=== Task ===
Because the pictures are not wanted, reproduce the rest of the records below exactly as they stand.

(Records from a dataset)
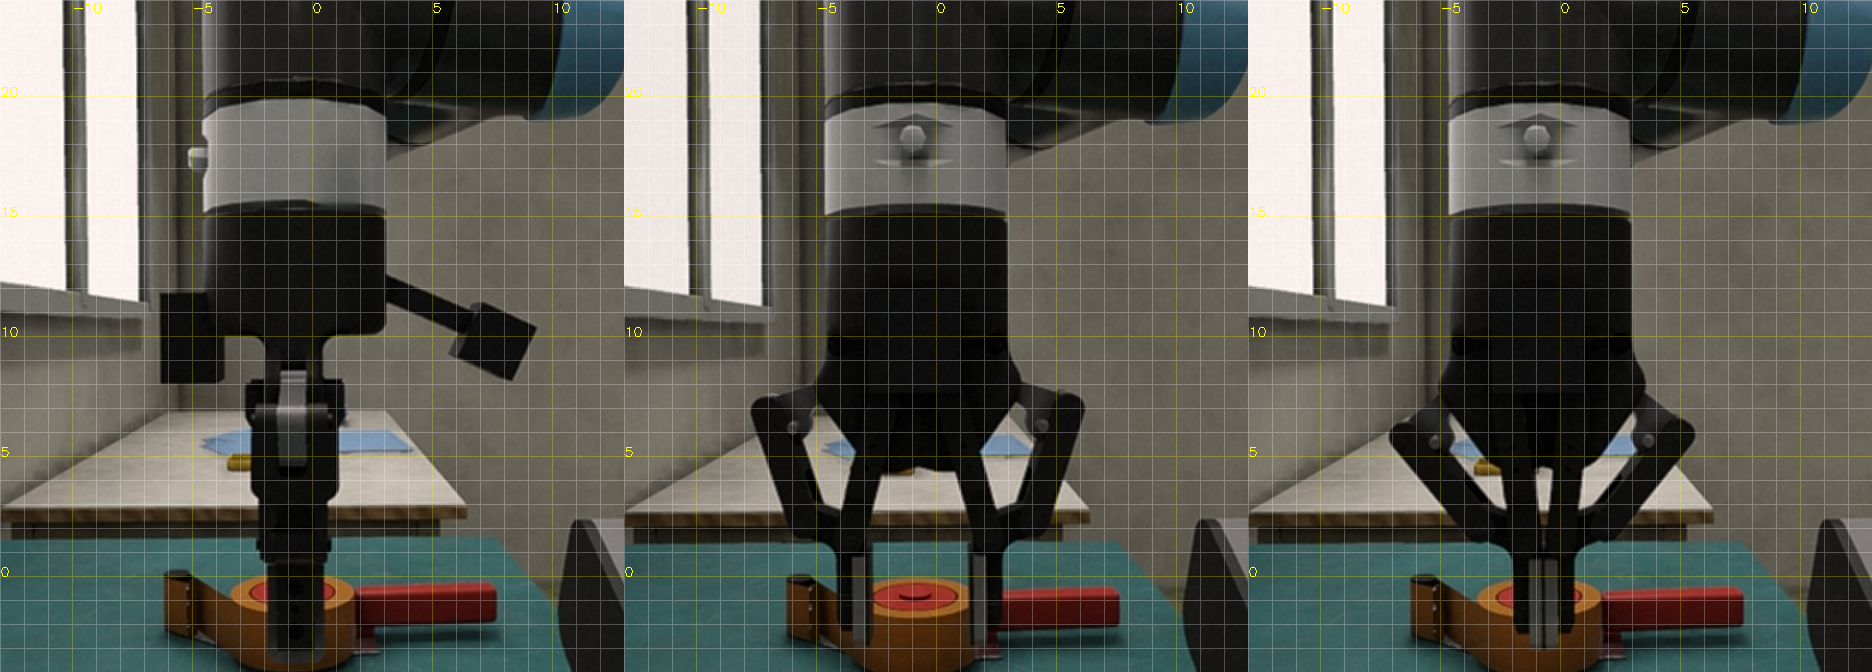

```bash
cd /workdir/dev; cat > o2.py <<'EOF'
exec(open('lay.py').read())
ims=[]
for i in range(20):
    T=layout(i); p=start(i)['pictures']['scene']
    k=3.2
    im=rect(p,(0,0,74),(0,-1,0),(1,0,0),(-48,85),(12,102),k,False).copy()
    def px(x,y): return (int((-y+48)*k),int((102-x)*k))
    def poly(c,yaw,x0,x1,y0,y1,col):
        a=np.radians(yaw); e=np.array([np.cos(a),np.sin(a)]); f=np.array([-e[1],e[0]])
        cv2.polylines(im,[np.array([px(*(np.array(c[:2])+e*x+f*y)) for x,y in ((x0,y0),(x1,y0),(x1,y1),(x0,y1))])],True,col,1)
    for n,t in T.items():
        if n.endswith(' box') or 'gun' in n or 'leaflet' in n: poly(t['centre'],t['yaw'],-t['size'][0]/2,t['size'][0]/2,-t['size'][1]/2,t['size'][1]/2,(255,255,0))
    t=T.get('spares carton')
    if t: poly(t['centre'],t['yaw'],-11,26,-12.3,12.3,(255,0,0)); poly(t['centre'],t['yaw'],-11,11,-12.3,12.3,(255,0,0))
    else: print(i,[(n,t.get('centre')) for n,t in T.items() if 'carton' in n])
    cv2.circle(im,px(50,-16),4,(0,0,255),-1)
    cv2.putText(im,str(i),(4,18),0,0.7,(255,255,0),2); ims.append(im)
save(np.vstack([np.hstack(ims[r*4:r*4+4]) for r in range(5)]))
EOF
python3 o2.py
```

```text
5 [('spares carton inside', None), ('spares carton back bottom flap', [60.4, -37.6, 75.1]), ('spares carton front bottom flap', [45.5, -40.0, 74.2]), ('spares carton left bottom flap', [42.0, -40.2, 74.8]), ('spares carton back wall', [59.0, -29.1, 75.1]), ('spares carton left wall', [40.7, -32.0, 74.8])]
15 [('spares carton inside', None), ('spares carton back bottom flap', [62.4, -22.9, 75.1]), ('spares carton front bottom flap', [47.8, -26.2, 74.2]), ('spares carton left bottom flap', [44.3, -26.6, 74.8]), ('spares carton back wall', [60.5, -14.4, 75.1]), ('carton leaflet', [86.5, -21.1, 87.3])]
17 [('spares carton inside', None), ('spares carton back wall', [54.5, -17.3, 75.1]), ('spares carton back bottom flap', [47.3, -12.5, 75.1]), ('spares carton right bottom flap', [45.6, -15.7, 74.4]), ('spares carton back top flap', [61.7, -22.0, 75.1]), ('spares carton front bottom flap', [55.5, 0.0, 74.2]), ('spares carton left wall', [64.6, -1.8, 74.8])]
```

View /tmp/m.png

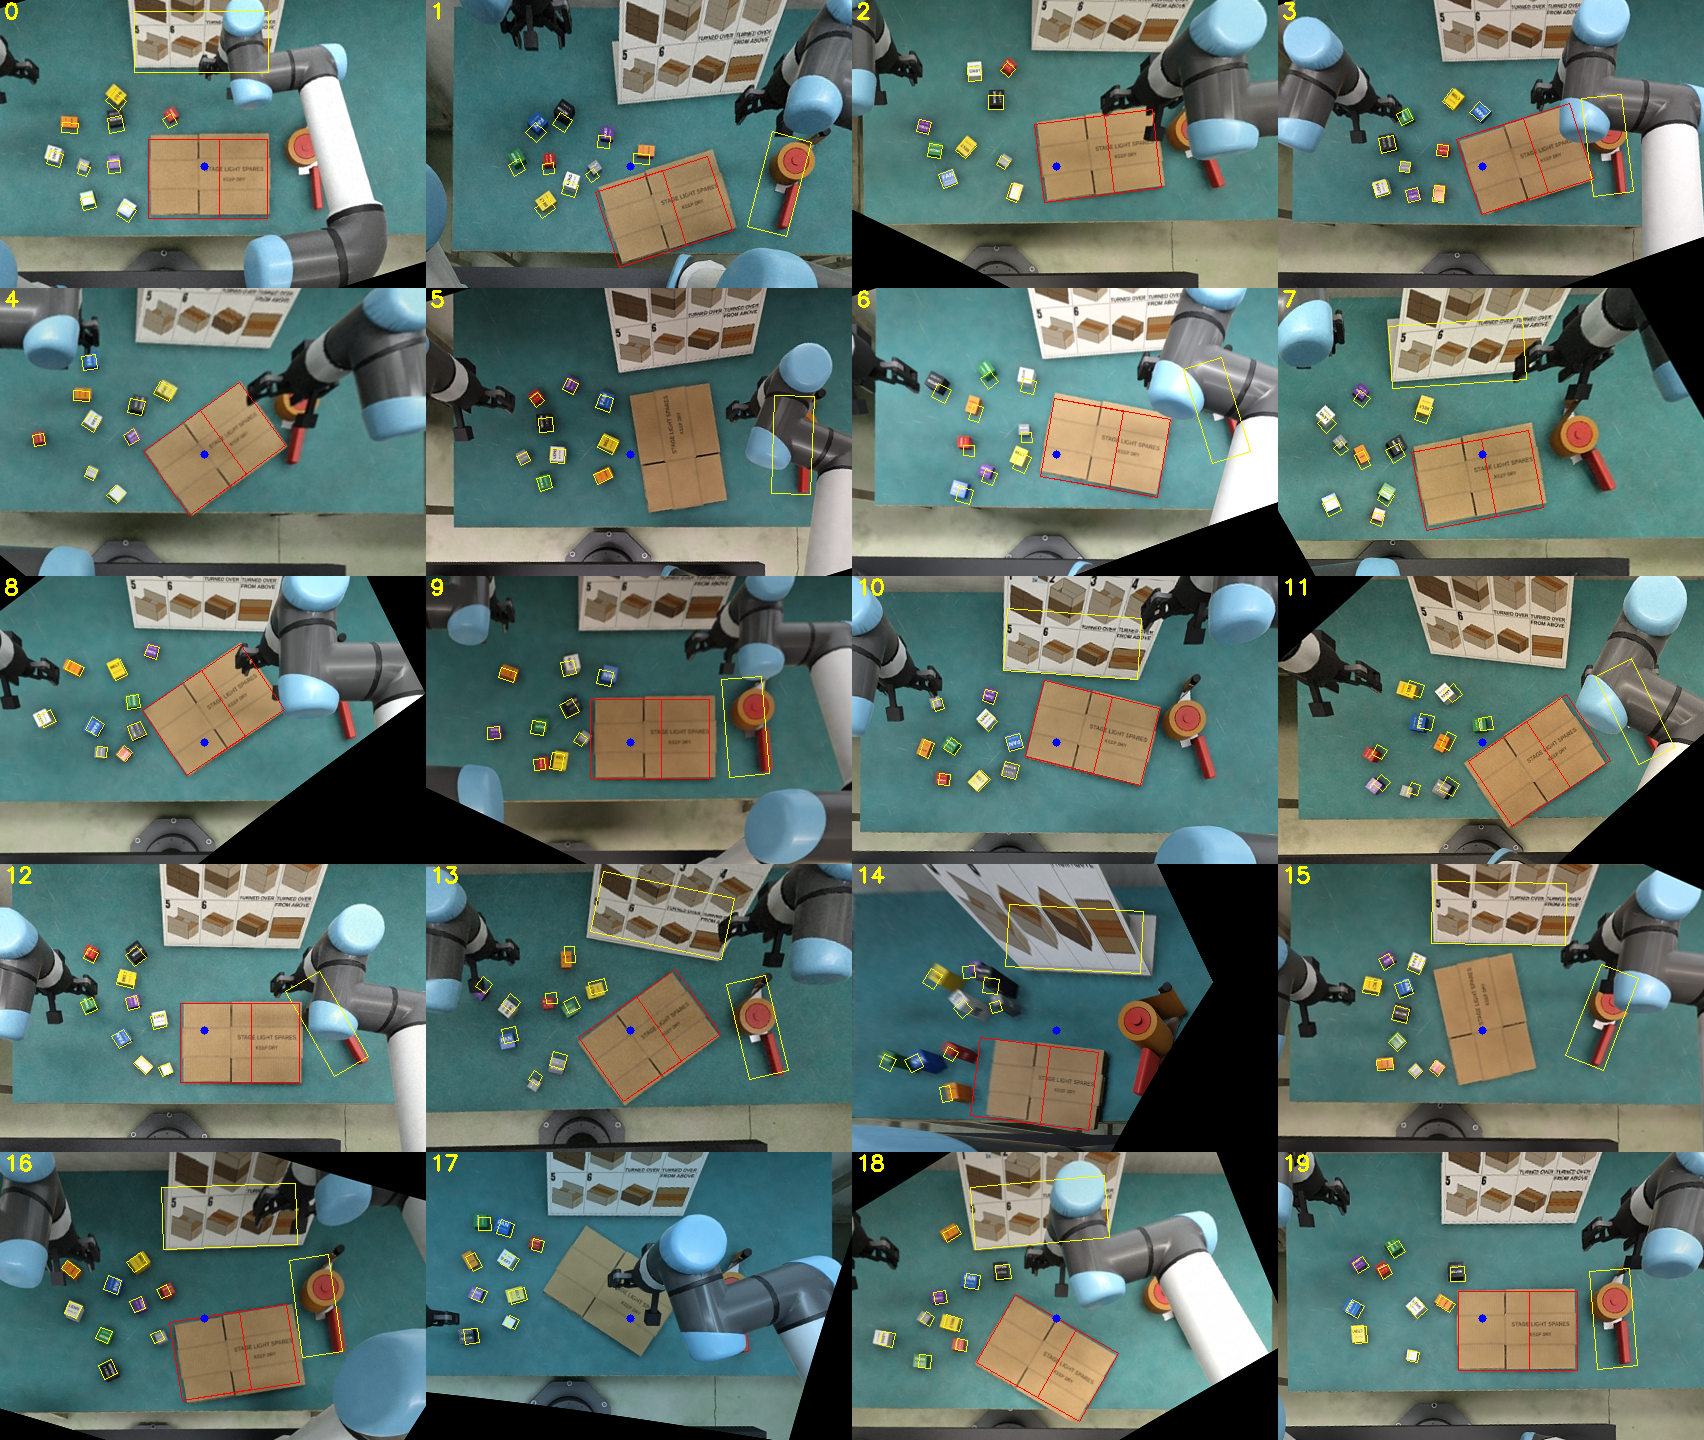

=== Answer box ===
```bash
cd /workdir/dev; cat > o2.py <<'EOF'
exec(open('lay.py').read())
ims=[]
for i in range(20):
    T=layout(i); p=start(i)['pictures']['scene']
    k=3.2
    im=rect(p,(0,0,74),(0,-1,0),(1,0,0),(-48,85),(12,102),k,False).copy()
    def px(x,y): return (int((-y+48)*k),int((102-x)*k))
    def poly(c,yaw,x0,x1,y0,y1,col):
        a=np.radians(yaw); e=np.array([np.cos(a),np.sin(a)]); f=np.array([-e[1],e[0]])
        cv2.polylines(im,[np.array([px(*(np.array(c[:2])+e*x+f*y)) for x,y in ((x0,y0),(x1,y0),(x1,y1),(x0,y1))])],True,col,1)
    for n,t in T.items():
        if n.endswith(' box') or 'gun' in n or 'leaflet' in n: poly(t['centre'],t['yaw'],-t['size'][0]/2,t['size'][0]/2,-t['size'][1]/2,t['size'][1]/2,(255,255,0))
    t=T.get('spares carton')
    if t: poly(t['centre'],t['yaw'],-11,26,-12.3,12.3,(255,0,0)); poly(t['centre'],t['yaw'],-11,11,-12.3,12.3,(255,0,0))
    else: print(i,[(n,t.get('centre')) for n,t in T.items() if 'carton' in n])
    cv2.circle(im,px(50,-16),4,(0,0,255),-1)
    cv2.putText(im,str(i),(4,18),0,0.7,(255,255,0),2); ims.append(im)
save(np.vstack([np.hstack(ims[r*4:r*4+4]) for r in range(5)]))
EOF
python3 o2.py
```

```text
5 [('spares carton inside', None), ('spares carton back bottom flap', [60.4, -37.6, 75.1]), ('spares carton front bottom flap', [45.5, -40.0, 74.2]), ('spares carton left bottom flap', [42.0, -40.2, 74.8]), ('spares carton back wall', [59.0, -29.1, 75.1]), ('spares carton left wall', [40.7, -32.0, 74.8])]
15 [('spares carton inside', None), ('spares carton back bottom flap', [62.4, -22.9, 75.1]), ('spares carton front bottom flap', [47.8, -26.2, 74.2]), ('spares carton left bottom flap', [44.3, -26.6, 74.8]), ('spares carton back wall', [60.5, -14.4, 75.1]), ('carton leaflet', [86.5, -21.1, 87.3])]
17 [('spares carton inside', None), ('spares carton back wall', [54.5, -17.3, 75.1]), ('spares carton back bottom flap', [47.3, -12.5, 75.1]), ('spares carton right bottom flap', [45.6, -15.7, 74.4]), ('spares carton back top flap', [61.7, -22.0, 75.1]), ('spares carton front bottom flap', [55.5, 0.0, 74.2]), ('spares carton left wall', [64.6, -1.8, 74.8])]
```

View /tmp/m.png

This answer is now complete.